Grand prix du brand content : « la Creator Economy n’est plus périphérique » – Klervia Bianchi (366) raconte les coulisses du jury
Membre du jury du Grand Prix du Brand Content d'INfluencia, Klervia BIanchi, est la directrice des revenus plurimédias & brand content de 366. Elle nous dévoile les coulisses des délibérations qui ont décerné les différents prix et nous révèle les principales tendances de cette édition particulièrement riche, dont le palmarès sera dévoilé le 1er juillet.
INfluencia : Vous avez siégé au jury de notre Grand Prix du Brand Content. Comment nous décririez-vous cette expérience ?
Klervia Bianchi : Cette édition était très riche. Nous avons vu beaucoup de cas différents. Les tendances qu’on a pu déceler sont assez claires. Les contenus vidéo sont partout. Les campagnes comprennent toutes un volet social et il y a beaucoup d’incarnation. On ressent que les marques ont besoin d’incarnants pour assurer leur légitimité, principalement auprès des plus jeunes.
La « creator economy » n’est plus périphérique. Elle est au cœur des stratégies des annonceurs. On voit aussi l’importance grandissante des plateformes et de l’image. Les contenus de marques qui reposent uniquement sur de l’écrit font partie du passé. Ils doivent être mis en images de nos jours.
IN : Les contenus vidéo dans les stratégies des annonceurs sont-ils très courts pour s’adapter aux formats des réseaux sociaux ?
K. B. : Pas forcément. On sent, cette année, un véritable essor des formats plus longs comme les séries. On a même visionné un contenu tourné comme un documentaire et certains films duraient près de 40 minutes. Nous ne sommes plus du tout dans le simple placement de produits comme dans le passé. La qualité des productions n’a rien à envier à celle du grand écran cinématographique.
IN : Qui sont les incarnants préférés des annonceurs ?
K. B. : Tout dépend des cibles qu’elles visent. On en voit beaucoup dans le monde de la musique et dans celui du gaming. De plus en plus de marques s’ouvrent aux mondes virtuels.
Concernant les plateformes, les annonceurs pratiquent un véritable ciblage mais les plateformes françaises comme TF1+, M6+ et Canal+ restent présentes.
IN : L’IA commence-t-elle à faire son apparition dans les stratégies de brand content des marques ?
K. B. : Nous n’avons pas vu de cas qui mettaient en avant des agents conversationnels ou qui intégraient des contenus générés par l’IA. L’intelligence artificielle pourra, à terme, avoir un intérêt pour les annonceurs en étant utilisée dans l’exécution de leurs campagnes de brand content, mais une bonne campagne doit, avant tout, être capable de générer de l’émotion et l’IA reste une machine.
On peut la comparer à une chaise, elle est utile. Sa fonction est de nous aider à aller plus vite, mais elle est incapable de faire de la création pure.

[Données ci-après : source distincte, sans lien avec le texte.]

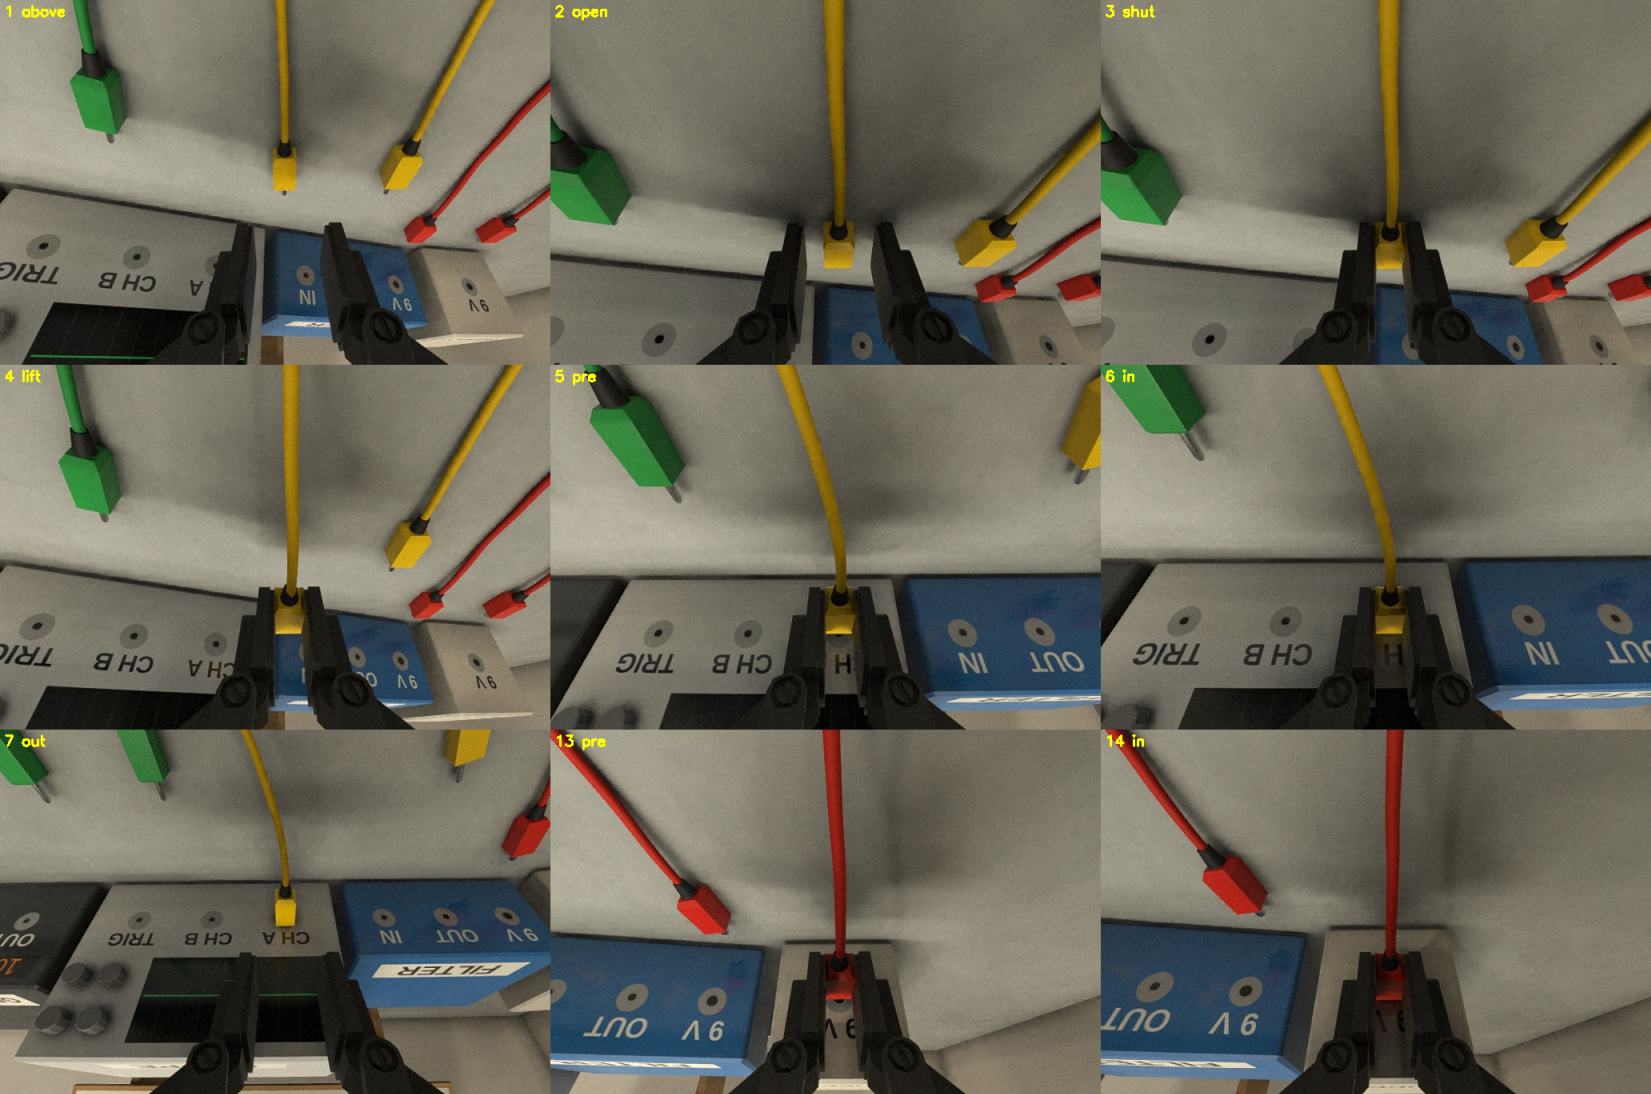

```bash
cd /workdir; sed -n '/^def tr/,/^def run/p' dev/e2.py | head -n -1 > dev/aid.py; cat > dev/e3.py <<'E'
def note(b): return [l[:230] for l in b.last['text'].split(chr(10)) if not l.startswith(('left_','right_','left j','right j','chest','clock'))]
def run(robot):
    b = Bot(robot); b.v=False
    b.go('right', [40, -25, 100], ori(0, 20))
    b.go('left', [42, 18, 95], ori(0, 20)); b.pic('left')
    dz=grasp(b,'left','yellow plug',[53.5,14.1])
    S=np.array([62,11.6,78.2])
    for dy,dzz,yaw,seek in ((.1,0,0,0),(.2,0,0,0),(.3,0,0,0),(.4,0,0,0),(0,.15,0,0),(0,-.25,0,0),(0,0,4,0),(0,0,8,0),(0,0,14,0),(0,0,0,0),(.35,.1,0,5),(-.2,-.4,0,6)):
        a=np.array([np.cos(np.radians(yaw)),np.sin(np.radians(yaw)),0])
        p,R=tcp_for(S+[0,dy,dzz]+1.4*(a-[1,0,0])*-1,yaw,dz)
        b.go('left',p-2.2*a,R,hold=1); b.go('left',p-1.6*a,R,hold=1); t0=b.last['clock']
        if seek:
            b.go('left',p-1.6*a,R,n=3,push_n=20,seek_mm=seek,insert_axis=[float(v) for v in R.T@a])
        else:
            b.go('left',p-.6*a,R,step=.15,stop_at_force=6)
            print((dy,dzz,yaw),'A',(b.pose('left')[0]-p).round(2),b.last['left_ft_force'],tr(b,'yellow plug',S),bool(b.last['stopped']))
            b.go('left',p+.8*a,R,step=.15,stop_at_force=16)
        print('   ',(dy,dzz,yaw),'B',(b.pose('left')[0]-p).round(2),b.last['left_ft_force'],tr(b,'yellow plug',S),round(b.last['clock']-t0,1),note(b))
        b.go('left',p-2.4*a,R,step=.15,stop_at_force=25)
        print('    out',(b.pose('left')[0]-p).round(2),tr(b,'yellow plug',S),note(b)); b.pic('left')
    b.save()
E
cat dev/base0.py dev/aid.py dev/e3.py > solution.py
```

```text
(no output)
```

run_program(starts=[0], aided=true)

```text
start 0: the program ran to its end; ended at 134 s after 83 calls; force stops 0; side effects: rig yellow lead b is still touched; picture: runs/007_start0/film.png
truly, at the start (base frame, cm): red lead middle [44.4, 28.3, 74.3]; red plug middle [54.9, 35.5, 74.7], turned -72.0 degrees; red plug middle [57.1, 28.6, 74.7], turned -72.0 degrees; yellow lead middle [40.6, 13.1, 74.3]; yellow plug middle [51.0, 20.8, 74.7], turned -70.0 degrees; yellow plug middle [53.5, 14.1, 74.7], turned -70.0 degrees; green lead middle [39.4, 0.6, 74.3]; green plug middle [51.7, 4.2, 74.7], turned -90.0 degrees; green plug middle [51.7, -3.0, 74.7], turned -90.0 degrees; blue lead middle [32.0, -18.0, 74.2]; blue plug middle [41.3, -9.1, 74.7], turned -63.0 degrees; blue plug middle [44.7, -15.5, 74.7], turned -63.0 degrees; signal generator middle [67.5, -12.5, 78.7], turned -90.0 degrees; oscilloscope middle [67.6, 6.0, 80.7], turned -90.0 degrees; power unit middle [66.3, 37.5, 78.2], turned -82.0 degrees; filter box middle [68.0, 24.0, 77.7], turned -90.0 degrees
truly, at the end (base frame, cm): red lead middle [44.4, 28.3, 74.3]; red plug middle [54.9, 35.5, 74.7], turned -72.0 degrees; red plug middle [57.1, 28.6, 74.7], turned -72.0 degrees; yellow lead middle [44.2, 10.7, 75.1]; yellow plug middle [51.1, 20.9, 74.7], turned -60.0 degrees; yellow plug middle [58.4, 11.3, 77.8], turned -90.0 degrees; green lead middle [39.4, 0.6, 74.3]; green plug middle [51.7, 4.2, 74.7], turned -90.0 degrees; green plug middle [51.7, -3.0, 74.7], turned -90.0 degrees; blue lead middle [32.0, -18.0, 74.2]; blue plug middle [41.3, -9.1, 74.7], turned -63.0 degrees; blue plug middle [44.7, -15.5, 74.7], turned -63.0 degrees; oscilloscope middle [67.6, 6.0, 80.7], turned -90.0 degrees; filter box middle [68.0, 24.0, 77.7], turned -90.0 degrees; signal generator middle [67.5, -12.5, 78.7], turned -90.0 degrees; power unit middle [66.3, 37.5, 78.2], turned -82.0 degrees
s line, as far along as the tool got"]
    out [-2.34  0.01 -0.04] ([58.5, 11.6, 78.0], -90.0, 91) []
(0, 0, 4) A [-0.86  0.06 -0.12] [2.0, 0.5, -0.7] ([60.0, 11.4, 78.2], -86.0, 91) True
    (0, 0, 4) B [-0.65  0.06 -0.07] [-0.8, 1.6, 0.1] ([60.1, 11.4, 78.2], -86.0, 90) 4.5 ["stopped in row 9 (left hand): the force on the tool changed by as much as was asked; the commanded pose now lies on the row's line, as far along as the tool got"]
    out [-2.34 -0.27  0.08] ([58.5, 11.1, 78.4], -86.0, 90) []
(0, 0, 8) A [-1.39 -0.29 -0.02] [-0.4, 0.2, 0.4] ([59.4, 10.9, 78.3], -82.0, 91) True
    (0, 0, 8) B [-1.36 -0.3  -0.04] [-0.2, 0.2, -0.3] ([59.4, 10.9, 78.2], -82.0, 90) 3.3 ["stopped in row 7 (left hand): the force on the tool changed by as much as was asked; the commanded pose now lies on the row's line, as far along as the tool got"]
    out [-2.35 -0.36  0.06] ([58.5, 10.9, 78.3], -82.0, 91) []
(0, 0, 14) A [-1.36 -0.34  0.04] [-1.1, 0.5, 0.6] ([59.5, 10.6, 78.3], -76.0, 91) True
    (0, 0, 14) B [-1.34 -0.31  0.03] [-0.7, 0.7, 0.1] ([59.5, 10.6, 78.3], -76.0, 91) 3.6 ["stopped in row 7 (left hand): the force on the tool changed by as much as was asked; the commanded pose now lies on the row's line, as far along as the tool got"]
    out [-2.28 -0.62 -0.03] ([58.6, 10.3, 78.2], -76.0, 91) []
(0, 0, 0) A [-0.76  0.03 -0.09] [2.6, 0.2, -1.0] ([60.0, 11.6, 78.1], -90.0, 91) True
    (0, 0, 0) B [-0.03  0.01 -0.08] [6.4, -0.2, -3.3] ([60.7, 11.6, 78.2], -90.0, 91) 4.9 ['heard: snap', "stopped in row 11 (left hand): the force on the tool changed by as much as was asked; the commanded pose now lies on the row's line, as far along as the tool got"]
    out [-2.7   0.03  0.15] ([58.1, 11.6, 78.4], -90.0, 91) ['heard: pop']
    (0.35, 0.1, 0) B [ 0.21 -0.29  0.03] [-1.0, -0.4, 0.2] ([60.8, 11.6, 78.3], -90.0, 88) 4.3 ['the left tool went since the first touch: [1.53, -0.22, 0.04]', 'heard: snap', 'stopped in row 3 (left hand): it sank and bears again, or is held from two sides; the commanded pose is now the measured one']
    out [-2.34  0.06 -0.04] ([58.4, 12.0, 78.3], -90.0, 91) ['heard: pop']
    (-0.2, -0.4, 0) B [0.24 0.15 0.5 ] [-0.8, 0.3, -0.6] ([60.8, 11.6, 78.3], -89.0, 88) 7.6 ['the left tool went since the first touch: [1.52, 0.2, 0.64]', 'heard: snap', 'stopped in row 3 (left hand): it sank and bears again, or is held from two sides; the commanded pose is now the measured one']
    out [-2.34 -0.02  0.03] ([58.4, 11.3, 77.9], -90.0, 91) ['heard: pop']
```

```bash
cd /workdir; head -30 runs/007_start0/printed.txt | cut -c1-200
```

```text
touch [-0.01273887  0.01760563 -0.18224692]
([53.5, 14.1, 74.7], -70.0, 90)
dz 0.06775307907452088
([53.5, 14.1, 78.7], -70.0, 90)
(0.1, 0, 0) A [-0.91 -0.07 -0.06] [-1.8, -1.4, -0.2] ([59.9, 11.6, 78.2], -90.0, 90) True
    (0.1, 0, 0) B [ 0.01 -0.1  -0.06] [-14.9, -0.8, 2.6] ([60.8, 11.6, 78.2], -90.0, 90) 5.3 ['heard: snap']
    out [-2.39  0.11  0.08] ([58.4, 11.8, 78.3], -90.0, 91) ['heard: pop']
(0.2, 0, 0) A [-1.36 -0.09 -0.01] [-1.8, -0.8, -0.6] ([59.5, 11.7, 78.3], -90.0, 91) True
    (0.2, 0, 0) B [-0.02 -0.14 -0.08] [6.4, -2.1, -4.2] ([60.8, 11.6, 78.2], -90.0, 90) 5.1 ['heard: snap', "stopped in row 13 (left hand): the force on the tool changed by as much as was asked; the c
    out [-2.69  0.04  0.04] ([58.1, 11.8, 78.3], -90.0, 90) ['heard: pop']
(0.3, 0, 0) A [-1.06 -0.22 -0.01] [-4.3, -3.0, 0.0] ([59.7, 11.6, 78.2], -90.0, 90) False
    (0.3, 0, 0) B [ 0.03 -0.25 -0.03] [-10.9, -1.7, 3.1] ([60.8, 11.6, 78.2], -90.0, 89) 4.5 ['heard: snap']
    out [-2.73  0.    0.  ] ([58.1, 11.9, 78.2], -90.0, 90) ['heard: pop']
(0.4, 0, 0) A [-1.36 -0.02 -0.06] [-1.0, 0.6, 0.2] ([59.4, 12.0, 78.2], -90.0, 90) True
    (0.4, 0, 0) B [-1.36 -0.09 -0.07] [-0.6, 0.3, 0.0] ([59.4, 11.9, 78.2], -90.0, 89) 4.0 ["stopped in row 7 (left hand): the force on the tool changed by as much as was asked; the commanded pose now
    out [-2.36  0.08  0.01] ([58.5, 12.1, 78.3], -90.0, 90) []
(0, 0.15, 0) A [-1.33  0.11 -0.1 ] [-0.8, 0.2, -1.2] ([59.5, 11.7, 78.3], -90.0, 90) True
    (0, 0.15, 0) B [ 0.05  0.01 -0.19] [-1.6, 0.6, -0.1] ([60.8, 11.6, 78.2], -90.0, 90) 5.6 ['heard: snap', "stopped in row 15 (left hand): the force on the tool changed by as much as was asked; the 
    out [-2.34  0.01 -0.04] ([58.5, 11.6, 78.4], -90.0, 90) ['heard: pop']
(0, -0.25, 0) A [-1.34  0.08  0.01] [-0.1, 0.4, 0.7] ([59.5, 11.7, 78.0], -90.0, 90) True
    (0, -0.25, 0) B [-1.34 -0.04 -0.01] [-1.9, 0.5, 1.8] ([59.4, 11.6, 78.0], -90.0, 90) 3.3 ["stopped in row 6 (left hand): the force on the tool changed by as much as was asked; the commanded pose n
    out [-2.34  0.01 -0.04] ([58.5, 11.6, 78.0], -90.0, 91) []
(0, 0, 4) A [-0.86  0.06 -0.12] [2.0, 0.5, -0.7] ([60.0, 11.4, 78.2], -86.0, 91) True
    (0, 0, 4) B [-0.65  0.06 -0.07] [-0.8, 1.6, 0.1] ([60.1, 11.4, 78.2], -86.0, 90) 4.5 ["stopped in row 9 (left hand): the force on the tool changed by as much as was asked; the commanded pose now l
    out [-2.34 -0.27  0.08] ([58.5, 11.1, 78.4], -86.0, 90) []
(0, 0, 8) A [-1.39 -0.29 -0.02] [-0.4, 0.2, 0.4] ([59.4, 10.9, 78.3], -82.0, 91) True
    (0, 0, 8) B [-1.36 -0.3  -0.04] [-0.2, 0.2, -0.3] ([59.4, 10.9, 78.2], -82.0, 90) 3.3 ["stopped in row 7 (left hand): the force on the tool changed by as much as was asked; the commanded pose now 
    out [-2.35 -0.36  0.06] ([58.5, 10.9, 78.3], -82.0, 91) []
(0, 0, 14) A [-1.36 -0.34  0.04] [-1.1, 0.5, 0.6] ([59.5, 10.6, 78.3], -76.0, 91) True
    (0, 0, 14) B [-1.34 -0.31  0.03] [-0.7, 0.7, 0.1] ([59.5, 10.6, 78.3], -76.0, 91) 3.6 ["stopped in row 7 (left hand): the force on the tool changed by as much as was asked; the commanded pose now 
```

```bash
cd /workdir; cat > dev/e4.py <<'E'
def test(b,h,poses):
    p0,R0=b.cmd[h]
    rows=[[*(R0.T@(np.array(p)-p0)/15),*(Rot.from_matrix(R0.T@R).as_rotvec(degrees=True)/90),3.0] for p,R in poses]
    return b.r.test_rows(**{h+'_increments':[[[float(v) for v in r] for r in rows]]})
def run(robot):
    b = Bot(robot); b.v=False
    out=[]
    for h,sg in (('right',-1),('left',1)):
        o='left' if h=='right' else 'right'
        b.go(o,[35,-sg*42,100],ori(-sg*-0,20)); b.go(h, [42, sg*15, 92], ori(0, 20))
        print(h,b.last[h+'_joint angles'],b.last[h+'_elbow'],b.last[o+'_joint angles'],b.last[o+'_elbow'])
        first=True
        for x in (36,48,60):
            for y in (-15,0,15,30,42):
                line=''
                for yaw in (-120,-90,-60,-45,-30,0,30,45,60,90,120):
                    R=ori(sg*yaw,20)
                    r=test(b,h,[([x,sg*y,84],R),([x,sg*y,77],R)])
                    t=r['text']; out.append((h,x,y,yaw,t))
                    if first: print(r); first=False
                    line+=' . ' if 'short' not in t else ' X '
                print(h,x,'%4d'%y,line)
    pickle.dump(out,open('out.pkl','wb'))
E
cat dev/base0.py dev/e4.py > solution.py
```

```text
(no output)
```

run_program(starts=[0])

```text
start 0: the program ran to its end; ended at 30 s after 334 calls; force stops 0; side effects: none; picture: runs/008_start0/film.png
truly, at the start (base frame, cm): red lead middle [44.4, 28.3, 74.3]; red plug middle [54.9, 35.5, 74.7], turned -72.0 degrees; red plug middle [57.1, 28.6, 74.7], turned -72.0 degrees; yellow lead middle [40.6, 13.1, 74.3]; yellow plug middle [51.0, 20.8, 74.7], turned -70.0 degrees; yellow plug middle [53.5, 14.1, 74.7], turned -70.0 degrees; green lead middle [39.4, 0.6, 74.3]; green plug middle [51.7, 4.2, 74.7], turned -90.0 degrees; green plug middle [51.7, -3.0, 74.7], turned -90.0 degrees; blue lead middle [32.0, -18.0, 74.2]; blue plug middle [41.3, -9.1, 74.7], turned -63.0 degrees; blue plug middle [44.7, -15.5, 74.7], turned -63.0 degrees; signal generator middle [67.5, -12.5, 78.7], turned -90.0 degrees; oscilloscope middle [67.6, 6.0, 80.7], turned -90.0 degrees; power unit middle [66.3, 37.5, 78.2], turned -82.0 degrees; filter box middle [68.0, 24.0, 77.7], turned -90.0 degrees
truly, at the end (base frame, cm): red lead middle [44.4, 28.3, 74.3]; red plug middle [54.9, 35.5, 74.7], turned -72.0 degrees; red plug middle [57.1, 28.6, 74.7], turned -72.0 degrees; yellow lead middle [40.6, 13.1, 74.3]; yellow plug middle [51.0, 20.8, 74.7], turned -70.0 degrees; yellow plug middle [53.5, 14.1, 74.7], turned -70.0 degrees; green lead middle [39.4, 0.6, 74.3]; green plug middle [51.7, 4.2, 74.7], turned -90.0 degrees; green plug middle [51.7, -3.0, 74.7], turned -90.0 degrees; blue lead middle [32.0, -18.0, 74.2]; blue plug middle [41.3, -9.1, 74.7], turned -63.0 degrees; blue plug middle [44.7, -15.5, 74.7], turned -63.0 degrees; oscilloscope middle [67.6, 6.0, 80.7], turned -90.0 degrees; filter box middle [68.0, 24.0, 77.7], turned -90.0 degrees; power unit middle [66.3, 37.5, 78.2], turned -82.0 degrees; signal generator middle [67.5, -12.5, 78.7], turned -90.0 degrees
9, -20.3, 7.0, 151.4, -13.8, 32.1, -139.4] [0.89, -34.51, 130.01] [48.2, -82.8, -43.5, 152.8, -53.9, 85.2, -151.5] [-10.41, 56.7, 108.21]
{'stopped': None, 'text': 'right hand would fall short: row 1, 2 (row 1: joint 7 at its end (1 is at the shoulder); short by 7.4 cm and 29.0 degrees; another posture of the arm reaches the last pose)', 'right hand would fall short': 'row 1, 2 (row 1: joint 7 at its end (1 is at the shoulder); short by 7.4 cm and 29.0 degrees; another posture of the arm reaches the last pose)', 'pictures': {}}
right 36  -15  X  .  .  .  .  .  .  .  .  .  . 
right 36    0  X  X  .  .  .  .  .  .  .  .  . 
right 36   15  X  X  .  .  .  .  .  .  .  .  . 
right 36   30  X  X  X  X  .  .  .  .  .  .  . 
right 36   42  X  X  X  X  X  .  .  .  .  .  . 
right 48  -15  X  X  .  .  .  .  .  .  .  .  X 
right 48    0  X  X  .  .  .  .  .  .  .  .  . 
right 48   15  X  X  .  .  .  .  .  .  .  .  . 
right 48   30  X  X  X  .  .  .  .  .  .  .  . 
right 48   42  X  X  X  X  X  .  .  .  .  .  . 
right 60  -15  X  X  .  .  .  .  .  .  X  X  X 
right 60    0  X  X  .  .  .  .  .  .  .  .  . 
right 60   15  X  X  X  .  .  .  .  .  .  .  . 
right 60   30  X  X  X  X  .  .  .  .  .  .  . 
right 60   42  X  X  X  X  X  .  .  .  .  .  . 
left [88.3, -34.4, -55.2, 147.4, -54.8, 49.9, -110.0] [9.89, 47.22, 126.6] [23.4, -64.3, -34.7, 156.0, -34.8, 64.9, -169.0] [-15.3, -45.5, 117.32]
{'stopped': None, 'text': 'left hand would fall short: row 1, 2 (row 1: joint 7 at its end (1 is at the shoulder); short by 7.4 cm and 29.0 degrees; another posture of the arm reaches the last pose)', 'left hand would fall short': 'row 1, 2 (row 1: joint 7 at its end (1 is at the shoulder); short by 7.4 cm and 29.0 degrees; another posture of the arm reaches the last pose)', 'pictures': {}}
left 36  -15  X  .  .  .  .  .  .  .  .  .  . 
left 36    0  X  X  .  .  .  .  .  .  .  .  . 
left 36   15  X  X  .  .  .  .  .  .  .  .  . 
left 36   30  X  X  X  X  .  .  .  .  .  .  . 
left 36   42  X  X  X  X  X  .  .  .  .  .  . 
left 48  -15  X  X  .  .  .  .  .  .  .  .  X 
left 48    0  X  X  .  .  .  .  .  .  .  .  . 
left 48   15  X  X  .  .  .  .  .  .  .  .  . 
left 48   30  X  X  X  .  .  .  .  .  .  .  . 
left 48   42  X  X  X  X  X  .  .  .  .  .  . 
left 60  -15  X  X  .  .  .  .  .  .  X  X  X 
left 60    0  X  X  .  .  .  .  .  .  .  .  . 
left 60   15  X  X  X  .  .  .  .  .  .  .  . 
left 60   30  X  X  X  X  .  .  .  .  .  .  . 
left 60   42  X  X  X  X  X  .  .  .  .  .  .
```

IN : Les délibérations ont-elles été houleuses pour désigner les vainqueurs du Grand Prix du Brand Content ?
K. B. : Pas vraiment. Les moyennes étaient assez tranchées. Il y a eu des consensus évidents sur plein de campagnes. Certaines se sont démarquées, car elles permettaient à une marque ancienne de revenir sur le devant de la scène. D’autres reposaient sur de bonnes idées créatives ou sur des incarnants super bien choisis.
Une logique de KPI, basée sur la portée des opérations, peut aussi favoriser une campagne plutôt qu’une autre.
On a également récompensé les marques qui prenaient des engagements sincères. L’humour est aussi à l’honneur car il est plus important que jamais de rire de nos jours. Il y a eu peu d’interrogations et de doutes lors de nos délibérations mais je tiens aussi à insister sur l’importance d’intégrer les médias historiques dans les campagnes de brand content. Ces marques statutaires renforcent la valeur et la crédibilité des dispositifs des annonceurs.
Les annonceurs ont besoin de délivrer des récits crédibles, rassurants et parfois sérieux, ce qui n’a pas toujours été le cas dans le brand content.
On sent toutefois un revirement, comme le prouve le succès de Lumière, la marque de création de contenus que 366 a lancé au début de cette année. Notre offre, baptisée « Made in Région », fonctionne d’ailleurs très bien auprès des marques. Nestlé nous a demandé, par exemple, de filmer des contenus pour célébrer le 200ème anniversaire de son usine Nesquik située à Pontarlier.
En province, nous travaillons également uniquement avec des influenceurs basés dans la région où se trouvent les cibles visées par les annonceurs. Cette crédibilité est très importante pour assurer le succès d’une campagne de brand content de nos jours.